Le Maroc a attendu 20 ans pour apposer sa signature sur le document. C’était le 22 juin 1992. Plus grave, et contrairement à l’Algérie, le Maroc n’a toujours pas déposé les instruments de ratification de l’accord sur la délimitation de la frontière terrestre auprès du secrétariat général des Nations Unies.
« Une attitude qui interroge sur la sincérité et la crédibilité des engagements souscrits par le royaume », remarque un ancien haut responsable algérien. Bien avant la ratification de la convention par le Maroc, le projet qui devait être le premier pilier de l’intégration économique maghrébine, n’a pas fait long feu.

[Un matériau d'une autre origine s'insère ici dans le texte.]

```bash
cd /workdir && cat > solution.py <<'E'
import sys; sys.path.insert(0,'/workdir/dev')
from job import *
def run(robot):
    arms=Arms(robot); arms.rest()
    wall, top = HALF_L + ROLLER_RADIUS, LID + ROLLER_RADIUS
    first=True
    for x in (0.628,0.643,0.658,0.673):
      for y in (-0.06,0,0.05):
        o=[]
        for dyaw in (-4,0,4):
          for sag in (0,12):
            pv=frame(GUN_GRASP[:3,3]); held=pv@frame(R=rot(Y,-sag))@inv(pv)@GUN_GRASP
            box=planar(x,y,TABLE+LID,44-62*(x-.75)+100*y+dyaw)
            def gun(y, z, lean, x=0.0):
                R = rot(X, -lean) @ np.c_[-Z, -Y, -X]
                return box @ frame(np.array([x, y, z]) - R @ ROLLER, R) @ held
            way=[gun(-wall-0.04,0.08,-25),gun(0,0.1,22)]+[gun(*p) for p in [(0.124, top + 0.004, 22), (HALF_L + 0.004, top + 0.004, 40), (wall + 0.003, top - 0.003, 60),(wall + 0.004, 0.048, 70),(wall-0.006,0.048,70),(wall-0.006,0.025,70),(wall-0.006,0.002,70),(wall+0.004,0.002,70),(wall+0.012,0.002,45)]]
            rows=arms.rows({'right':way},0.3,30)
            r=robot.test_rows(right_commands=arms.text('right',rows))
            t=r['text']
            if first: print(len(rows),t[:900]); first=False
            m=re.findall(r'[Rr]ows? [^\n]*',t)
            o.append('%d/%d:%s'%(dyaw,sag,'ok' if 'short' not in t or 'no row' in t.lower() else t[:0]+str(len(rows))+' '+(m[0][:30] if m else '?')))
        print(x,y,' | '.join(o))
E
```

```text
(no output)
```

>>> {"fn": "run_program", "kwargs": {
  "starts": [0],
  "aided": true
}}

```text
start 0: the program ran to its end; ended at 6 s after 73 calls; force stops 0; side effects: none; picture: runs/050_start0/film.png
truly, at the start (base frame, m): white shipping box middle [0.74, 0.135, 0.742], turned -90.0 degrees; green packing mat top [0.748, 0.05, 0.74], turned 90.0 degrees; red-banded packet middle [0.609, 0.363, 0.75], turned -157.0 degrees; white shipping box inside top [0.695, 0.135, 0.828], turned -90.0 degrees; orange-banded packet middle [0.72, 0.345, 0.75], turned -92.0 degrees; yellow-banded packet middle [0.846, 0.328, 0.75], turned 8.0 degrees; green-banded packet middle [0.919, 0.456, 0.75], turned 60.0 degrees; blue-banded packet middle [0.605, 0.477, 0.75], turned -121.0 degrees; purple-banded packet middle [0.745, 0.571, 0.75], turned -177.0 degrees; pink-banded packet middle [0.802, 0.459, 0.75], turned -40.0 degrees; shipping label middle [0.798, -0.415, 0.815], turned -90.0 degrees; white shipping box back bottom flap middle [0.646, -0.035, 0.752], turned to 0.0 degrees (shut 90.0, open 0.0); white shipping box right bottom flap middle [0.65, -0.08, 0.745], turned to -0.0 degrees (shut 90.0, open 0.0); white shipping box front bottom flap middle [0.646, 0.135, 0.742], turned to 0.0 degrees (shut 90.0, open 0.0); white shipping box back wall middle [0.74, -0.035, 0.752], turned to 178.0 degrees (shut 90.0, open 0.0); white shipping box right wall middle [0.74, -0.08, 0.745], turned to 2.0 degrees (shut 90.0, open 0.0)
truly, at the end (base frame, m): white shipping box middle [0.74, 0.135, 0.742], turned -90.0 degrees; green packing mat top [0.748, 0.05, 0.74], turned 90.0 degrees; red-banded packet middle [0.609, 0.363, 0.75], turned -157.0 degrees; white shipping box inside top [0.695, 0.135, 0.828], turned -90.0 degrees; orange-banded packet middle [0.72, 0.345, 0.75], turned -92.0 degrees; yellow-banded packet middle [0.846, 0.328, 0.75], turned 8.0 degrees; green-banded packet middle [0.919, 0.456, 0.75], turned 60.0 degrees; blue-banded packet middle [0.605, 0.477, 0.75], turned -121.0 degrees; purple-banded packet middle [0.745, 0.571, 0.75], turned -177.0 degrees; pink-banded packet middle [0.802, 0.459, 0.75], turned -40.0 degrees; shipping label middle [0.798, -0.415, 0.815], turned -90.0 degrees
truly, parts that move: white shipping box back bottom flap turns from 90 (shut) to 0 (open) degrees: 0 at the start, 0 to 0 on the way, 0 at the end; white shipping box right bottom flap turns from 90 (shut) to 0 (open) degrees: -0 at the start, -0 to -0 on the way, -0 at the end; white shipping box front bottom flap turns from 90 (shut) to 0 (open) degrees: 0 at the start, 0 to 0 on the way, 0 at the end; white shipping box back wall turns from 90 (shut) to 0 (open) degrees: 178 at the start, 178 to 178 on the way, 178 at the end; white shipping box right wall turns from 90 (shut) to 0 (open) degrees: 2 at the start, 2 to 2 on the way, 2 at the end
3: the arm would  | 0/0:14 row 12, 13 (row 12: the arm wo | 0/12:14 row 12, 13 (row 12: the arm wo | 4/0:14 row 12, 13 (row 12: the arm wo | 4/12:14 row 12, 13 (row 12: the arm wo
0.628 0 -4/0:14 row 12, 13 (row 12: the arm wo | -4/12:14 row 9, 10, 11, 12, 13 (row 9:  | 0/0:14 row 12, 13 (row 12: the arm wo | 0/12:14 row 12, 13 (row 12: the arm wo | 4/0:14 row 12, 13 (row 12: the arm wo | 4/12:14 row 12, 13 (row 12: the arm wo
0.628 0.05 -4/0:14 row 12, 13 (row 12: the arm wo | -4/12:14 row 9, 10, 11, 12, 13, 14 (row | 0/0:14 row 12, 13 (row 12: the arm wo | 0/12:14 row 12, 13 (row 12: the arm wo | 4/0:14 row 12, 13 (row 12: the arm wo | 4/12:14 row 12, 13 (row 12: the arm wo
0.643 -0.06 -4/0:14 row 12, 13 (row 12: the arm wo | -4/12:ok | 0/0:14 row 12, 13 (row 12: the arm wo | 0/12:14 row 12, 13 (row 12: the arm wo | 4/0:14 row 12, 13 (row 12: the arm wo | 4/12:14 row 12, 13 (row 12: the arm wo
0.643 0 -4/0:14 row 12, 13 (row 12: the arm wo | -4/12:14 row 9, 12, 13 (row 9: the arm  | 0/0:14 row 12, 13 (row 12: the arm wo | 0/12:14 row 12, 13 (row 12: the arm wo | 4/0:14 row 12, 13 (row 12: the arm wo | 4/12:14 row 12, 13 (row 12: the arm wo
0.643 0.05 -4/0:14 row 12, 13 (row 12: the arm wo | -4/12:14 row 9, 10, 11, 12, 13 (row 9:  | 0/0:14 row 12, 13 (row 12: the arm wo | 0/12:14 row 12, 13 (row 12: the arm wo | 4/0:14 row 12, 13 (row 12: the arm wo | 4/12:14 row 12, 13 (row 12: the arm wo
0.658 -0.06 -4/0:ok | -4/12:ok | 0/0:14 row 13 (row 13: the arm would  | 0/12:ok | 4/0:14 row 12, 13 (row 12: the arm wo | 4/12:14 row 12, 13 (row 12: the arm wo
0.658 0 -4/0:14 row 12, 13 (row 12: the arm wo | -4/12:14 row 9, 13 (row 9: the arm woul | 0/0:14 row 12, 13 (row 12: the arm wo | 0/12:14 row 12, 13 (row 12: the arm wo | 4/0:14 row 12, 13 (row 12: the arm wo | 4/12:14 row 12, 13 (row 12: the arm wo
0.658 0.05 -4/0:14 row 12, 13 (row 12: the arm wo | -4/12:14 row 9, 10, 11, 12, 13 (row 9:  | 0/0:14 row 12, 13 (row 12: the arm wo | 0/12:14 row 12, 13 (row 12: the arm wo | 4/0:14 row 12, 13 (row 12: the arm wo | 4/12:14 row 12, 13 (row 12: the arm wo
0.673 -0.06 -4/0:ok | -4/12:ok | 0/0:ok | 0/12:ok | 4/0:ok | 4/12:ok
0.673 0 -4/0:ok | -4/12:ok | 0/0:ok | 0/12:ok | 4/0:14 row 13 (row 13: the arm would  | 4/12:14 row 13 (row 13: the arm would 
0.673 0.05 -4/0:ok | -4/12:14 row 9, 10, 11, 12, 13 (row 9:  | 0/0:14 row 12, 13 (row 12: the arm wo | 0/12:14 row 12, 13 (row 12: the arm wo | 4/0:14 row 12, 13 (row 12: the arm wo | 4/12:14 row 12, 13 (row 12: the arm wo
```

« Le projet d’exploiter en commun la mine de Gara Djebilet est mort en 1975, après l’invasion du Sahara occidental par le Maroc », remarque le même ancien haut responsable.
Cet acte colonial a plongé les relations algéro-marocaines dans une crise sans fin. La déclaration politique algéro-marocaine signée le 15 juin 1972, visait essentiellement, au même titre que l’accord sur les frontières, à établir la base d’une « paix permanente et d’une ère de concorde » entre les deux pays, rappelle encore notre interlocuteur.

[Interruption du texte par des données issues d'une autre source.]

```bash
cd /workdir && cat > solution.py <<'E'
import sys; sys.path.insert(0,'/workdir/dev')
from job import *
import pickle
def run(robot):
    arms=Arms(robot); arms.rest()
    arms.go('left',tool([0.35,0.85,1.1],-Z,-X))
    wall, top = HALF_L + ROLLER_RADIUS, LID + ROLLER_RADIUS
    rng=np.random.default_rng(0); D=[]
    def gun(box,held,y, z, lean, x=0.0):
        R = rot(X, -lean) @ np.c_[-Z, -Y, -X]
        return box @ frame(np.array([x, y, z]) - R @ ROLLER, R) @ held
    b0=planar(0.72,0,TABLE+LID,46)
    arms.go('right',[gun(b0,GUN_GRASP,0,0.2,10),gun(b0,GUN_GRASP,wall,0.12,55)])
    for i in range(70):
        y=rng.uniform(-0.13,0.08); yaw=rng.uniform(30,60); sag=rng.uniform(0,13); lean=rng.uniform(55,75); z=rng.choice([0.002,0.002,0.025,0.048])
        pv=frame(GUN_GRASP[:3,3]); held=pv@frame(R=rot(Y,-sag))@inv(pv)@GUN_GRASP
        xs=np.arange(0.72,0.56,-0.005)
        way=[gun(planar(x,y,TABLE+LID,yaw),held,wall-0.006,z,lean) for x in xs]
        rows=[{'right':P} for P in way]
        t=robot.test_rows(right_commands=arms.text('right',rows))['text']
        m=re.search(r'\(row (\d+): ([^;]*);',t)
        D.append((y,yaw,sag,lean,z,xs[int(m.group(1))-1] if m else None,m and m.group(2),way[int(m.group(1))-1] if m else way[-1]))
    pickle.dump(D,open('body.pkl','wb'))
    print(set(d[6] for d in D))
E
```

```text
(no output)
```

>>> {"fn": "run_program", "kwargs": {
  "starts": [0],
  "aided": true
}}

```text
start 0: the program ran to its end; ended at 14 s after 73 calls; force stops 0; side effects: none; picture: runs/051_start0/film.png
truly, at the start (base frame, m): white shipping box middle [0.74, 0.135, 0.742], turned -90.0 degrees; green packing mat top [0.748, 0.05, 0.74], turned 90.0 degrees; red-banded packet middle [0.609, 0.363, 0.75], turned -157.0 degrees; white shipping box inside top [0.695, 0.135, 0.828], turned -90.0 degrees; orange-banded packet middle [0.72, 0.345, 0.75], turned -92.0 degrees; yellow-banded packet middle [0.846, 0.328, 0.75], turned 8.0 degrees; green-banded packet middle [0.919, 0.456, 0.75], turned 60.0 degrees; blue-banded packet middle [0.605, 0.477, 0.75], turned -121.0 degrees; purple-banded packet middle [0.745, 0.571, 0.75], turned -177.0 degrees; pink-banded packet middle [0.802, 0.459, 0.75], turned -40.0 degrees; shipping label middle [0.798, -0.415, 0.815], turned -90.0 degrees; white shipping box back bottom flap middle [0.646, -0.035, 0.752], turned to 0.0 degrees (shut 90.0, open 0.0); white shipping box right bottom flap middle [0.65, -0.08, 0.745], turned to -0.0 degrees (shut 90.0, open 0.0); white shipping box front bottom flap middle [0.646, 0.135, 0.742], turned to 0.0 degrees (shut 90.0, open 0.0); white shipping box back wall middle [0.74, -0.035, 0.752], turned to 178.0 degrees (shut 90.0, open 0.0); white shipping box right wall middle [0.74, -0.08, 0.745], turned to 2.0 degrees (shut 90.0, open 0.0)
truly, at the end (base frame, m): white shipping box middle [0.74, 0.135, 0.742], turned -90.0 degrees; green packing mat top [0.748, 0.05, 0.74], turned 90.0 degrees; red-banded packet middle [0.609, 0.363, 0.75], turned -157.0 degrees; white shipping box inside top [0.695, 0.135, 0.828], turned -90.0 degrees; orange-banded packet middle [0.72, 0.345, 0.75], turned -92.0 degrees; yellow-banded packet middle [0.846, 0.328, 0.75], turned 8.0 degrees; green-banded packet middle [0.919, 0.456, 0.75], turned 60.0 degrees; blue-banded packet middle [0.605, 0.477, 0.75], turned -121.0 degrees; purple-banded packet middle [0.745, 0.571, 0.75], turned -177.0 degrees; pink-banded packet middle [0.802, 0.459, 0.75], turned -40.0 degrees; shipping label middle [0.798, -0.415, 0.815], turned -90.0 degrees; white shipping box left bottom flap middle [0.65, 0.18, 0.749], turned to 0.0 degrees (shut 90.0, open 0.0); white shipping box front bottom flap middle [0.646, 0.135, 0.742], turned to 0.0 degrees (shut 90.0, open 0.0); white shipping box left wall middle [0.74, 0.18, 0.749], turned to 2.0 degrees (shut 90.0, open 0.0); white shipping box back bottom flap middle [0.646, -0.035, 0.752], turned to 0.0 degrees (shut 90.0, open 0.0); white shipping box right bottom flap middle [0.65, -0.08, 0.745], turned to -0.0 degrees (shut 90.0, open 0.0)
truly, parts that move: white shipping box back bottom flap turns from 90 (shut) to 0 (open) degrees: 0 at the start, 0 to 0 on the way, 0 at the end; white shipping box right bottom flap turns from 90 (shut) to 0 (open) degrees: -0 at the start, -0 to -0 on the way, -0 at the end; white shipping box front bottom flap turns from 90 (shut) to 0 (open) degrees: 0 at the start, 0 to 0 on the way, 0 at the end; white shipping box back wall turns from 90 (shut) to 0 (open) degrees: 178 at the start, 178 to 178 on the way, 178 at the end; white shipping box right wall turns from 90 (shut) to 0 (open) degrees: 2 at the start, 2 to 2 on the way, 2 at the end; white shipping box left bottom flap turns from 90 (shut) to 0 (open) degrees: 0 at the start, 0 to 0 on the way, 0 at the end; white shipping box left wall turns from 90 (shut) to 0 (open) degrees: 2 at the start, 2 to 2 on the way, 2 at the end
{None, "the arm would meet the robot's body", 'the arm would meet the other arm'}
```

Puis, le royaume a donné le coup de grâce au projet de Gara Djebilet, en décidant de rompre ses relations avec l’Algérie en 1976. « Or en 1976, le Maroc avait décidé unilatéralement de rompre ses relations diplomatiques avec l’Algérie. La suite est un long parcours fait de reniements, de provocations et d’actions hostiles à l’égard de notre pays », ajoute-t-il.
Agitation incompréhensible
Enfin, il n’est pas inutile de souligner que l’alinéa 4 du préambule de la convention de coopération pour la mise en œuvre de la mine de Gara-Djebilet énonce clairement que l’Algérie est « propriétaire de ce gisement minier, situé sur son territoire et relevant de sa pleine et entière souveraineté. »
Au lendemain du lancement des travaux d’exploitation de la gigantesque mine de Gara Djebilet, une agitation soudaine s’est emparée du Maroc, alors que le projet d’exploiter en commun ce gisement géant était déjà enterré depuis des années.
Cette agitation marocaine s’explique par les difficultés économiques et sociales du royaume, dont le roi est malade. Le régime marocain investit dans la stratégie de la tension permanente avec l’Algérie et le projet de Gara Djebilet est un prétexte pour tenter d’assombrir l’image de l’Algérie auprès de la population marocaine.
Au-delà de cette agitation sans intérêt, Gara Djebilet et plus tard le gazoduc GME symbolisent la volonté de l’Algérie de construire une relation économique et politique durable avec le Maroc, mais ces projets ont été anéantis par les agissements du royaume.